Learning Objectives:
By the end of this lecture, students will be able to:

  • Define a Confidence Interval and explain what it means for 95% of calculated intervals to contain the true population parameter.
  • Calculate CIs for the difference between two means using the T-distribution and standard error.
  • Use CIs for hypothesis testing, recognizing that if an interval includes zero (for differences) or one (for ratios), the result is not statistically significant.
  • Estimate CIs for proportions and rates, and apply specialized charts when sample sizes are too small for normal approximations (e.g., zero-complication scenarios).
  • Calculate CIs for Relative Risk (RR) and Odds Ratio (OR) using natural logarithms.
  • Determine Tolerance Limits to define the range that covers a specific fraction of a population with a given level of confidence.

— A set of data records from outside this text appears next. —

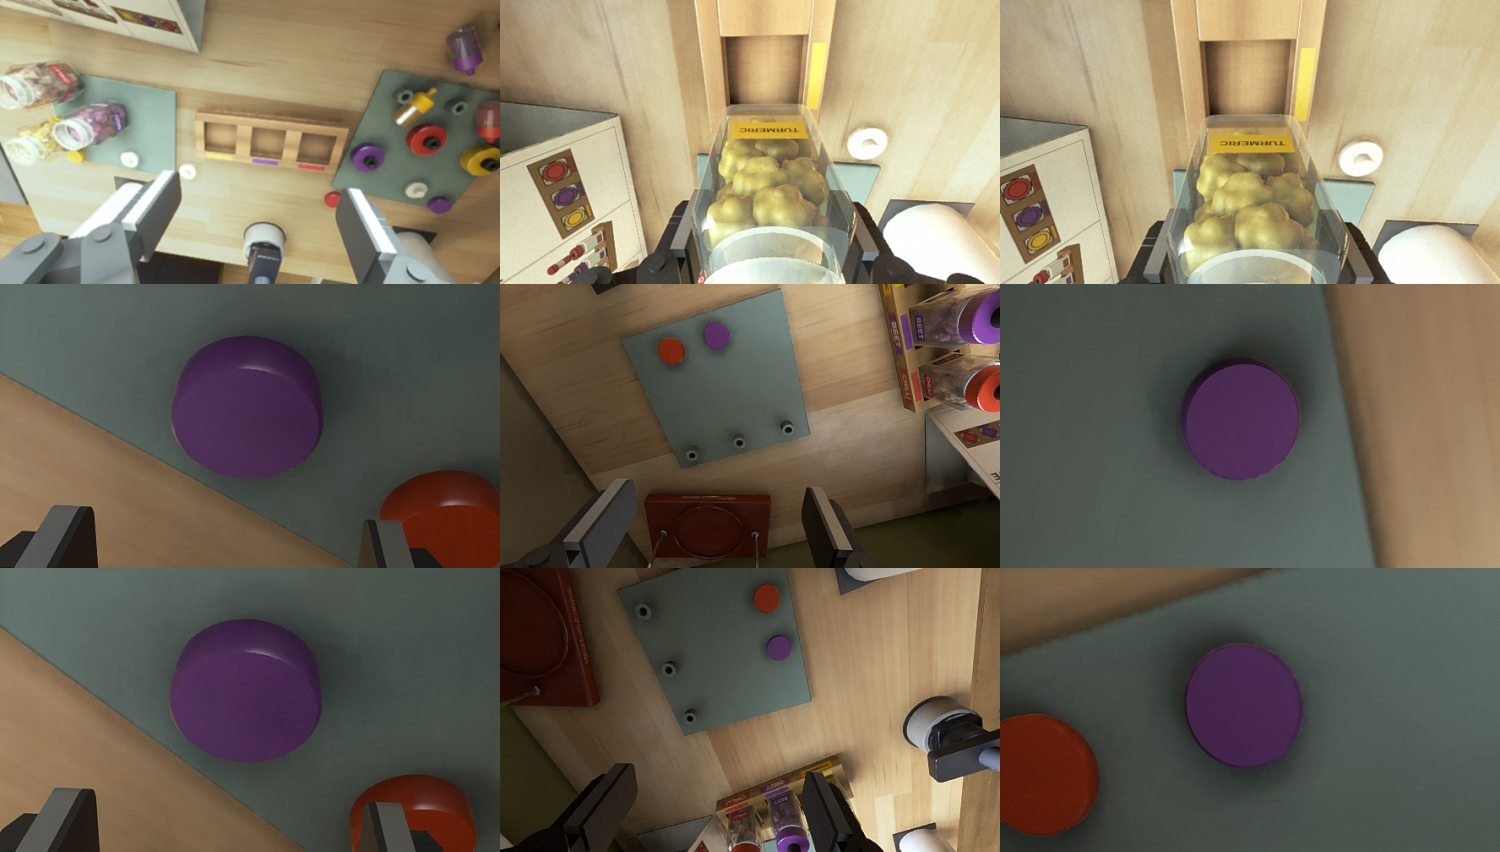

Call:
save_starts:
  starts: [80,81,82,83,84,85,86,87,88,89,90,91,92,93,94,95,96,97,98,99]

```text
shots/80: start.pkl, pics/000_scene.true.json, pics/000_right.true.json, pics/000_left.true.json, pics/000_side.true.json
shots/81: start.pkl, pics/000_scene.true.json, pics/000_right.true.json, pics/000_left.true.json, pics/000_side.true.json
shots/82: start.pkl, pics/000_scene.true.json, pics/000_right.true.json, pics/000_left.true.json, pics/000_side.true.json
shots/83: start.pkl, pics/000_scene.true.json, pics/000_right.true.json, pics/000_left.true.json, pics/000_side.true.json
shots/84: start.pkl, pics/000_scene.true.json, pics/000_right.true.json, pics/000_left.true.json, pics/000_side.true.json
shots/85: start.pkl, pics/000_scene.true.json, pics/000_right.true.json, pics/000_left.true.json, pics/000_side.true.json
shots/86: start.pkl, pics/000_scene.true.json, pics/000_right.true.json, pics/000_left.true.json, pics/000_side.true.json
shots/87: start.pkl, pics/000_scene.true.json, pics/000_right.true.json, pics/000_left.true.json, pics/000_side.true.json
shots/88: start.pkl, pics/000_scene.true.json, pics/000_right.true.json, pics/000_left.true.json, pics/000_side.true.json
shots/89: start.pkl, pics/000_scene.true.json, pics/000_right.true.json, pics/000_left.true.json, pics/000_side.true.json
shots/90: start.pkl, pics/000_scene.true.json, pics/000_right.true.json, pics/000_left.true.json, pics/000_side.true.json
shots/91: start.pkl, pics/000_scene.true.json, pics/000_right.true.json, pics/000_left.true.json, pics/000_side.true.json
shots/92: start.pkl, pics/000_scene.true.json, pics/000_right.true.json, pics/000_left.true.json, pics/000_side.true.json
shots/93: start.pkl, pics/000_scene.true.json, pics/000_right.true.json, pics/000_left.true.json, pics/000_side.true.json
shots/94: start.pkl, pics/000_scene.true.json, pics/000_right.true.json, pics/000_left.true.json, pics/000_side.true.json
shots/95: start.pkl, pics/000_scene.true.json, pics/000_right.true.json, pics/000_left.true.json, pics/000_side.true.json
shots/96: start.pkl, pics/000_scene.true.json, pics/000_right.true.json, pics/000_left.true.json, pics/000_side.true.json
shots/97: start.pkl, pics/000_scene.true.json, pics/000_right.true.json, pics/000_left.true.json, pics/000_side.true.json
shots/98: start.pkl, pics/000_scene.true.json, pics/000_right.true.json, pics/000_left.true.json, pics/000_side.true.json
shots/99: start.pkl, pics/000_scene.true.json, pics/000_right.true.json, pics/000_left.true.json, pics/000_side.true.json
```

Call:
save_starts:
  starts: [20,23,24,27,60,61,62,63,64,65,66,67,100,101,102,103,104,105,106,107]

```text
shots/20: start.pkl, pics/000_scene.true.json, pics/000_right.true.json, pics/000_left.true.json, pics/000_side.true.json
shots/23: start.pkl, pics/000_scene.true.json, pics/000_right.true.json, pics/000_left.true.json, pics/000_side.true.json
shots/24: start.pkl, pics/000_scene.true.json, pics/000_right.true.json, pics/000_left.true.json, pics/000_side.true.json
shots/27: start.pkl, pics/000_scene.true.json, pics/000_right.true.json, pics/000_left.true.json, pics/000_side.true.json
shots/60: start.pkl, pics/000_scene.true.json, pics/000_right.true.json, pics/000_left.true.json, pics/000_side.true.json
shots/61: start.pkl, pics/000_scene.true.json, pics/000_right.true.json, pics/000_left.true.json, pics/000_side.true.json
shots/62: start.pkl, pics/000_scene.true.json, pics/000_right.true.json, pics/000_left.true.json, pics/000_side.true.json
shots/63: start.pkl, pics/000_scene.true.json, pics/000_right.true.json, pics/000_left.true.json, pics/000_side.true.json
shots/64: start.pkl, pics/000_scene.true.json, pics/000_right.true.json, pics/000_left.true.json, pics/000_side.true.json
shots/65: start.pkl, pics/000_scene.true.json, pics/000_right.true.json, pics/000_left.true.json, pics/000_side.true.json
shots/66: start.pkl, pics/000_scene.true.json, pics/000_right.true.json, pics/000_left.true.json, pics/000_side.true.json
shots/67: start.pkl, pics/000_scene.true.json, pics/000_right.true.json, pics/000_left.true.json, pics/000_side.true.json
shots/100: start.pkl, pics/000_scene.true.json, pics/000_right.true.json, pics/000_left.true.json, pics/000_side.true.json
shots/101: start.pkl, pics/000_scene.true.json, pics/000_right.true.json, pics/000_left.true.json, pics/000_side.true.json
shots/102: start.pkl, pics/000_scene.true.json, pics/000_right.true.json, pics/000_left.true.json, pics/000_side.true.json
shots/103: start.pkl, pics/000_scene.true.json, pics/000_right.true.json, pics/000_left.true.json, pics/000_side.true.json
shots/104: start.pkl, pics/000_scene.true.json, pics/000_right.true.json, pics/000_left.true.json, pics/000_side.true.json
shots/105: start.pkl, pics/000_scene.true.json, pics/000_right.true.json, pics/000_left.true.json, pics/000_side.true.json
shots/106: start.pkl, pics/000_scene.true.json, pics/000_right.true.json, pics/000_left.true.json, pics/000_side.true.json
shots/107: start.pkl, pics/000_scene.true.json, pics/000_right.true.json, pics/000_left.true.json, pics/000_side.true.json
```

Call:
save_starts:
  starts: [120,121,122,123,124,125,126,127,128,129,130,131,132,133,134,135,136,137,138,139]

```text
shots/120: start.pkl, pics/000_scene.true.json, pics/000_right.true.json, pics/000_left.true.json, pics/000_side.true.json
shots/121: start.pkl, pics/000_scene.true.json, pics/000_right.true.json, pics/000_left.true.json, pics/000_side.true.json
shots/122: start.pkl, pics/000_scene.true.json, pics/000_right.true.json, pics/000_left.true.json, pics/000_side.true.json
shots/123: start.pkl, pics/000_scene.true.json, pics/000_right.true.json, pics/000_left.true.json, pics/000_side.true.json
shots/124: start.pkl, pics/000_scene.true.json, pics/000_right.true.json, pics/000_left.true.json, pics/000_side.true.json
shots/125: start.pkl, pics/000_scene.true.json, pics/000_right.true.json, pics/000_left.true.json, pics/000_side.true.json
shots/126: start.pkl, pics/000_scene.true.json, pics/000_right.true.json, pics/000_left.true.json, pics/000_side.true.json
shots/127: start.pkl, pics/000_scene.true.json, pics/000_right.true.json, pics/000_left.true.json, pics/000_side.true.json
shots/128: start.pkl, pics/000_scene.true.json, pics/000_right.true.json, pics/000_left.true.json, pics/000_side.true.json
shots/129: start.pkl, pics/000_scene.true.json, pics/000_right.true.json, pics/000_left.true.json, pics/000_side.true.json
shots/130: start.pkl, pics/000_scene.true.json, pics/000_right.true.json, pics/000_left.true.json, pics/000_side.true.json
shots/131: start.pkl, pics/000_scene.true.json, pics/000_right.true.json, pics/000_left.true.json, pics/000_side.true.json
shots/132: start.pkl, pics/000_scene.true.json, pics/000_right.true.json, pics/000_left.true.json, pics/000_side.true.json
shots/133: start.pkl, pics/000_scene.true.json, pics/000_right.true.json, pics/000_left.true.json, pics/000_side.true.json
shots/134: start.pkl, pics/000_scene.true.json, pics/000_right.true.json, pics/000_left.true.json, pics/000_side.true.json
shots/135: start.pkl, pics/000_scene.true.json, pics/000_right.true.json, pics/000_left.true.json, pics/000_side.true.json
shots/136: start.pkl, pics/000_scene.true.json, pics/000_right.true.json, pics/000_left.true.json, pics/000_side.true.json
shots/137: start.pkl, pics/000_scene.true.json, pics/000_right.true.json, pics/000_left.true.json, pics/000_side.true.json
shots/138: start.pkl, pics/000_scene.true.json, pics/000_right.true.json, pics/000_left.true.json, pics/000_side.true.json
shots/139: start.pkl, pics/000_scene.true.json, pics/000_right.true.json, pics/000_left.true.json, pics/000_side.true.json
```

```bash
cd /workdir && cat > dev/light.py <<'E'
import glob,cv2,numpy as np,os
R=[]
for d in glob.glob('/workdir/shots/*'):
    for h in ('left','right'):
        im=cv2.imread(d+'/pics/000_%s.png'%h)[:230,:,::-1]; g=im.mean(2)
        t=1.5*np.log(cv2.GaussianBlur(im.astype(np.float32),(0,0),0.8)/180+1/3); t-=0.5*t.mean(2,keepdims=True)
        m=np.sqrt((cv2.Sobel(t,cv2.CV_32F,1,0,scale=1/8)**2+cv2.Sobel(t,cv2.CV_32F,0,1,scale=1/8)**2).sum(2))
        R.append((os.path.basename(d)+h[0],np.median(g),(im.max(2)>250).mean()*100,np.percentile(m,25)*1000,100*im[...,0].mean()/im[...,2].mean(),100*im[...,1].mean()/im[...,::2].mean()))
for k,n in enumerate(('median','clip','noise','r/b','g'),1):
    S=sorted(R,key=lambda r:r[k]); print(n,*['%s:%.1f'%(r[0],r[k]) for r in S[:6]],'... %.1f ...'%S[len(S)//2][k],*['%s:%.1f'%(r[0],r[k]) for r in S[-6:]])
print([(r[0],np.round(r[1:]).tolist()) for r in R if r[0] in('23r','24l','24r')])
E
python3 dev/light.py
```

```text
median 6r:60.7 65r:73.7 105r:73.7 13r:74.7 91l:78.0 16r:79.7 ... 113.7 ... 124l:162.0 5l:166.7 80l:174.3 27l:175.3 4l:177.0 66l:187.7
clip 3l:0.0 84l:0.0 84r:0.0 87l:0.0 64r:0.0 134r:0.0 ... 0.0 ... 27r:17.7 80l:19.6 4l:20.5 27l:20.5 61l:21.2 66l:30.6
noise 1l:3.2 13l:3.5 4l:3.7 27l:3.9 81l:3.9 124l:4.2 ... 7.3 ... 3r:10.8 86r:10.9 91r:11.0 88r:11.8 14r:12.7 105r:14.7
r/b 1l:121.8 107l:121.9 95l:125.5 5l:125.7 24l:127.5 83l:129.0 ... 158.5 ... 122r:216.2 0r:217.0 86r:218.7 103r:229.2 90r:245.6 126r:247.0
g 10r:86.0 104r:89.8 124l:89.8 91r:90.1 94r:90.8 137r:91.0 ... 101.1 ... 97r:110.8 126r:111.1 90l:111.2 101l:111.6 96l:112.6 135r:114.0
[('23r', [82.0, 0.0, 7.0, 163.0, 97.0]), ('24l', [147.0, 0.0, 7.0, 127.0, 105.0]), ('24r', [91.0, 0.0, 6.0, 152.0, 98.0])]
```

Topics covered in this lesson
  • The theory of confidence intervals involves modifying the t-test equation to isolate and estimate the true difference between population means.
  • Interpreting 95% confidence requires understanding how repeated sampling generates different intervals, the majority of which will capture the actual treatment effect.
  • Distinguishing between clinical and statistical significance is illustrated by cases where large sample sizes produce a significant p-value for a negligible blood pressure change of only 4 mmHg.
  • Standard confidence interval formulas for proportions fail when outcomes are near zero or one, requiring the use of specialized charts for small sample sizes.
  • Calculating intervals for relative risk and odds ratios requires transforming the data into natural logarithms to account for their log-normal distribution.
  • Tolerance limits provide a more conservative approach than standard confidence intervals when defining clinical reference ranges for small populations.
  • A surgical outcomes example demonstrates why a surgeon with zero complications out of thirty should be assigned a calculated upper bound rather than an impossible 0% complication rate.